En fait, durant plus d’une trentaine d’années, la démarche du gouvernement en matière de protection de l’environnement a consisté en discours remplis de redondances, «actions-spectacles» médiatisées (au point où des activités officielles étaient retardées parce qu’il n’y avait pas encore l’équipe de la télévision, équipée de sa caméra) et textes juridiques inappliqués. La ministre chargée de l’Environnement a évoqué jeudi soir (au lendemain du Conseil du gouvernement du 14 août 2019), sur le plateau du journal télévisé de la chaîne publique, les difficultés à recouvrer la taxe sur l’enlèvement des ordures ménagères (TEOM), alors que cette taxe annuelle, établie au profit des communes dans lesquelles fonctionne un service d’enlèvement des ordures ménagères, existe depuis 1992. Pourquoi, aucun des ministres qui se sont succédé à la tête de ce département après 1992, à ce jour, n’a pu donner son opérationnalité à ce dispositif fiscal? Ce ne sont pas les cadres de valeur qui ont manqué au secteur de l’environnement. Ils ont élaboré, au début des années 2000, un Programme national de gestion des déchets municipaux (PROGDEM) visant l’éradication des décharges sauvages et la réalisation des CET (Centre d’enfouissement technique) dans le cadre de schémas directeurs de gestion des déchets à l’échelle de la commune, et ont mis en place un dispositif national de collecte, tri et valorisation des emballages et autres matériaux spécifiques (appelé Eco-Jem). Le but : élimination écologique des déchets avec valorisation des déchets recyclables. Le PROGDEM a fait l’objet d’une conférence internationale des bailleurs de fonds, réunie au Club des Pins, à Alger, en mai 2003.
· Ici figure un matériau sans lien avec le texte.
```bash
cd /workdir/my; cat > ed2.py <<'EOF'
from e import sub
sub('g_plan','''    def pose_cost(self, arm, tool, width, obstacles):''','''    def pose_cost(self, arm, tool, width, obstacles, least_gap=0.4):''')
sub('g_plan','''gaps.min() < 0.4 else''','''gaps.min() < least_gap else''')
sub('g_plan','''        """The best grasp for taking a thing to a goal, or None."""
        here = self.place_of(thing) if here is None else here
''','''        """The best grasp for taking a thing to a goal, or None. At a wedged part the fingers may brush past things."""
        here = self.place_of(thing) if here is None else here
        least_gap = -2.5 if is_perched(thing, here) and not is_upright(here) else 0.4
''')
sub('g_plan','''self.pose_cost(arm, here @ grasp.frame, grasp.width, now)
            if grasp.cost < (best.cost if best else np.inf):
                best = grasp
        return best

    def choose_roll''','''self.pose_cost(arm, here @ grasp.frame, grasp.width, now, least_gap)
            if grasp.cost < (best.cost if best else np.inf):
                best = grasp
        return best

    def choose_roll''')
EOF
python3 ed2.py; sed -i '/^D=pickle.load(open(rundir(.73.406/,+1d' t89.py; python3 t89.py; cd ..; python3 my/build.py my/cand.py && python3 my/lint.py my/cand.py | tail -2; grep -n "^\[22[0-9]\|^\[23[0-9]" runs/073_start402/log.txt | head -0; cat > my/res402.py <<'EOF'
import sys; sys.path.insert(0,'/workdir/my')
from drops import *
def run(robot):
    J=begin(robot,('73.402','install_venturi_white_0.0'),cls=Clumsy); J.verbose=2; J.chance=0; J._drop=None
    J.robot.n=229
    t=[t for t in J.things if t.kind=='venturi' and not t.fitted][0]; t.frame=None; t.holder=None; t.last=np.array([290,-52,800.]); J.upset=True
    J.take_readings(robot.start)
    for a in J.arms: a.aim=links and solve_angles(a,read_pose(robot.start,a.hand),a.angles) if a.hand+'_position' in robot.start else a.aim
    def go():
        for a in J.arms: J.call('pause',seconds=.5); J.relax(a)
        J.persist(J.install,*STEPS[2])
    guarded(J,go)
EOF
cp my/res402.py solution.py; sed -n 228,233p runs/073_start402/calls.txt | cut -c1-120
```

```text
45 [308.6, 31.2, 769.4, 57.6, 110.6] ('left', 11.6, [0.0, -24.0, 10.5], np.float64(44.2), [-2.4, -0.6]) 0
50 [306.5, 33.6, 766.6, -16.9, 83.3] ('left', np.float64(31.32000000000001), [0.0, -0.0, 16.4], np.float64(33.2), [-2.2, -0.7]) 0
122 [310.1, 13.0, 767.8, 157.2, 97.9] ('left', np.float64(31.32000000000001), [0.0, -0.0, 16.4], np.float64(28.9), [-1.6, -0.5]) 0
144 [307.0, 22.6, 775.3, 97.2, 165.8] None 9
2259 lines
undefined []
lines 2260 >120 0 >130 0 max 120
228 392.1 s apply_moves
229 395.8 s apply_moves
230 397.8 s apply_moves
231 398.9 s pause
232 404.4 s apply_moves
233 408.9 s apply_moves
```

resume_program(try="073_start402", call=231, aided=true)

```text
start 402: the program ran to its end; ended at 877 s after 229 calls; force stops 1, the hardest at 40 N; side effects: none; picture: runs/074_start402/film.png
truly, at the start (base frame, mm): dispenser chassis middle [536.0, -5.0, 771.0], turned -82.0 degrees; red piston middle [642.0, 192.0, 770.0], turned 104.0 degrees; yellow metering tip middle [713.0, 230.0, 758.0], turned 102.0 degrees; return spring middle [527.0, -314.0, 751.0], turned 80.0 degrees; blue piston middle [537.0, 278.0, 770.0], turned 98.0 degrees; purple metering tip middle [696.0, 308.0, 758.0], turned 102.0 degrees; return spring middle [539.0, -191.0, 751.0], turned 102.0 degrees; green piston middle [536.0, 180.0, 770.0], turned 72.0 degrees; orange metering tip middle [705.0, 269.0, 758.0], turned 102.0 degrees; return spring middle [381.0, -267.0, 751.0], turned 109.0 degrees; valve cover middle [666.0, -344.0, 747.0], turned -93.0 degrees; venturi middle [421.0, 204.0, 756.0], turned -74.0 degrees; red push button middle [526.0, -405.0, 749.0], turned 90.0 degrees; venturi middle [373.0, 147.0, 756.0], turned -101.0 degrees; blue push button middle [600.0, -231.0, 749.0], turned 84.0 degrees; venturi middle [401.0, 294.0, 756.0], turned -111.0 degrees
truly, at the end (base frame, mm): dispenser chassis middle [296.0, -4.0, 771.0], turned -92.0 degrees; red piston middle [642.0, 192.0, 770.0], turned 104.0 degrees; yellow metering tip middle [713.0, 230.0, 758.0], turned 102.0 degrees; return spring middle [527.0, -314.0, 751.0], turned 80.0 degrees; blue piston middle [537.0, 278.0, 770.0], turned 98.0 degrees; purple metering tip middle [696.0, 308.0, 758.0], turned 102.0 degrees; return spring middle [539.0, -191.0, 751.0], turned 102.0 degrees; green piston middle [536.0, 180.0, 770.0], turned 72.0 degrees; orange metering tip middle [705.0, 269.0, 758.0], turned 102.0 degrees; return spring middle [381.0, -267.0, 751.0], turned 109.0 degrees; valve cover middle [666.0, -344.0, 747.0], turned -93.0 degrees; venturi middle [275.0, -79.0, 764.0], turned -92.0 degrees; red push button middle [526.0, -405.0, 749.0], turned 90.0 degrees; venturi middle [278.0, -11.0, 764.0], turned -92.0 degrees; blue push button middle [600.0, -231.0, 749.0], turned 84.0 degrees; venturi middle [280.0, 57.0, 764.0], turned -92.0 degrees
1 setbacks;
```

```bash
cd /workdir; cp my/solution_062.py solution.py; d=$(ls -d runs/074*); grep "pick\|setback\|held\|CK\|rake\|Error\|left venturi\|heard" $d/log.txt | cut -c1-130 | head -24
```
La réalité est aux antipodes de cette démarche : n’importe quel terrain abandonné, en n’importe quel point du pays peut être transformé en un clin d’œil en décharge sauvage; les CET sont mal gérés; la TEOM qui finance les services locaux de collecte et de traitement des déchets, n’est recouverte qu’en très faible partie et il n’est pas évident que son produit parvienne aux communes dans des délais raisonnables. Au fil du temps, il s’est créé, tacitement, une sorte de «compensation» entre d’une part, les autorités locales qui décident sur des domaines qui concernent directement le citoyen, sans le consulter, et ne rendent compte à personne, et d’autre part, le citoyen qui se conduit comme il veut (endirou raina, «on n’en fait qu’à notre tête», selon le slogan de certains jeunes manifestants du vendredi et du mardi), assuré de ne pas être sanctionné s’il est en infraction en matière d’atteinte à l’environnement.

C’est le faux principe de «tout le monde trouve son compte». Personne n’a voulu rompre cet «équilibre», caractéristique du «système» pourtant rejeté dans les slogans des manifestants du vendredi. Ce simple rappel a de quoi alimenter le scepticisme face aux marques d’intérêt pour la protection de l’environnement que veut montrer, actuellement, le gouvernement. Dans ce domaine, rien ne distingue encore, dans les faits, le style d’avant, du style actuel. Ils ont en commun, l’inefficacité. Seulement, aujourd’hui, sur fond de mobilisation populaire permanente, même si elle est inégale selon les périodes et les localités, et d’action anti-corruption menée par le secteur de la justice, fortement encouragé par l’institution militaire, le contexte est favorable aux professionnels de la protection de l’environnement (dont les cadres, ingénieurs et techniciens) qui voudraient, en appui sur les associations écologiques, dépasser l’inertie des institutions. Ils n’ont plus aucune raison d’attendre pour prendre l’initiative d’agir sur le terrain pour, par exemple, freiner la dégradation du cadre de vie agressé de toutes parts (déchets, pollution de l’air, nuisances sonores, eaux usées nauséabondes…).

Cet article a été publié dans La Nouvelle République (Alger) du dimanche 18 août 2019.